In an address to Bloomberg yesterday (11 October), Reserve Bank of Australia (RBA) assistant governor (financial markets) Christopher Kent revealed that required household mortgage repayments (interest plus scheduled principal repayments) have increased “around 7 per cent” of household disposable income to almost 10 per cent since May 2022.
According to Mr Kent, these figures sit above estimates of the peak reached in 2008 when the cash rate sat at 7.25 per cent, with required payments for households with a large mortgage eating into a higher share of their income.

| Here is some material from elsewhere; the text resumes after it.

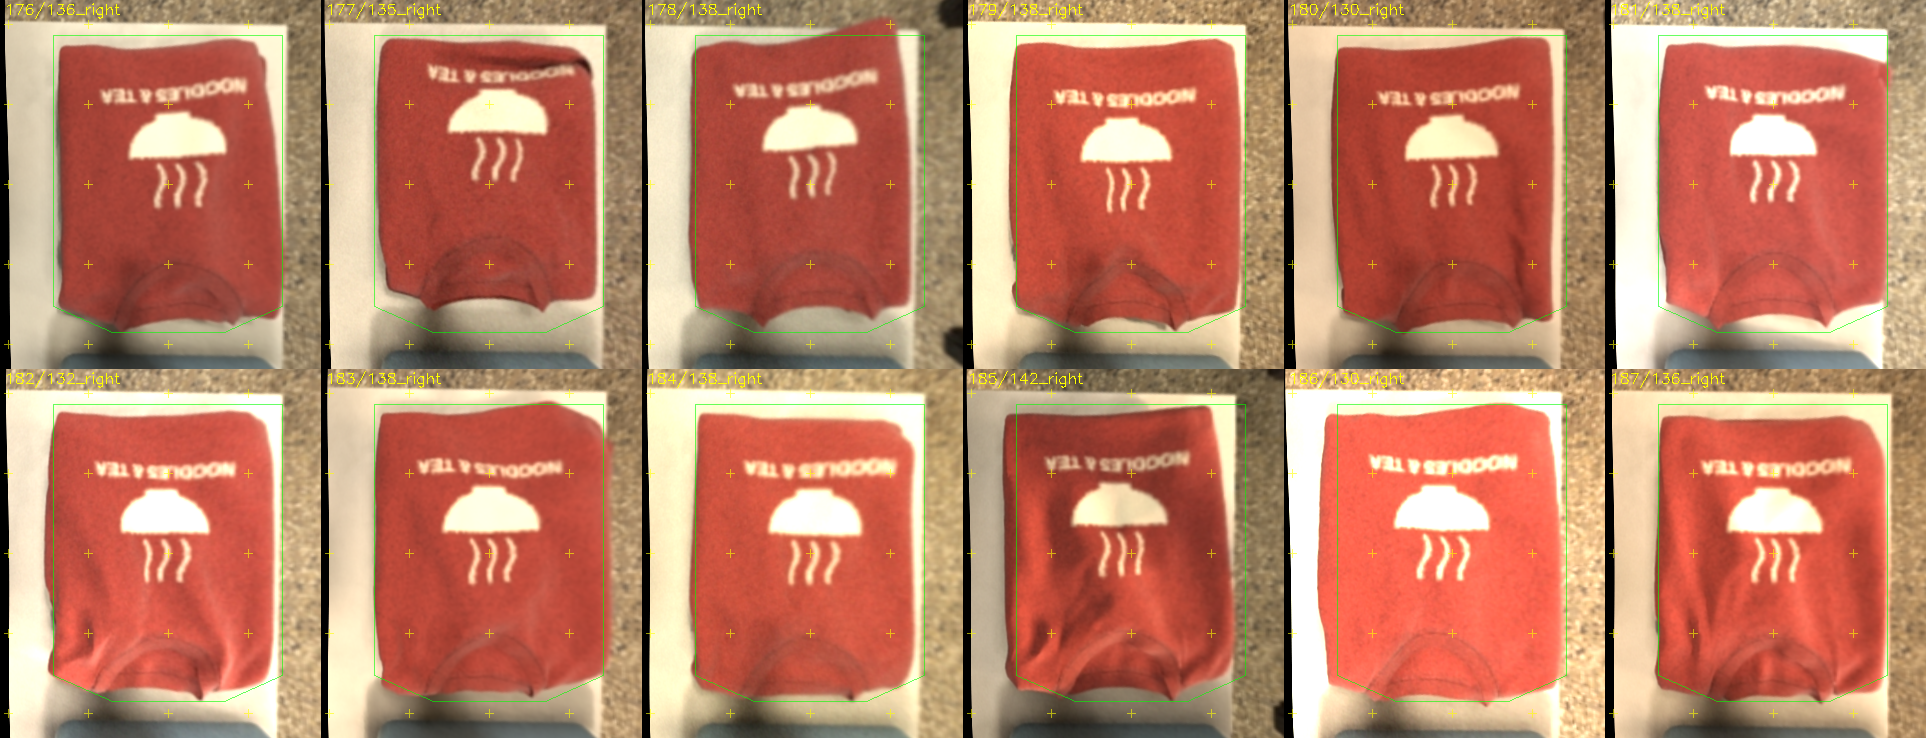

“Required payments will continue to rise a little further in the period ahead as fixed-rate loans taken out during the pandemic reach the end of their fixed-rate period,” Mr Kent said.
“The share of such loans has already fallen substantially, from close to 40 per cent in early 2022 to about 20 per cent today.”
Additionally, borrowers have begun cutting back on spending to meet these higher mortgage repayments, while feeling the crunch from “rapidly rising living costs”, leading to slower growth in demand for goods and services, according to Mr Kent.
However, Mr Kent noted that households that have savings are now earning more and could spend more as a result, acting as a counterbalance to households that are spending less, to an extent.
“However, the stock of household debt in Australia is larger than the stock of household savings,” Mr Kent said.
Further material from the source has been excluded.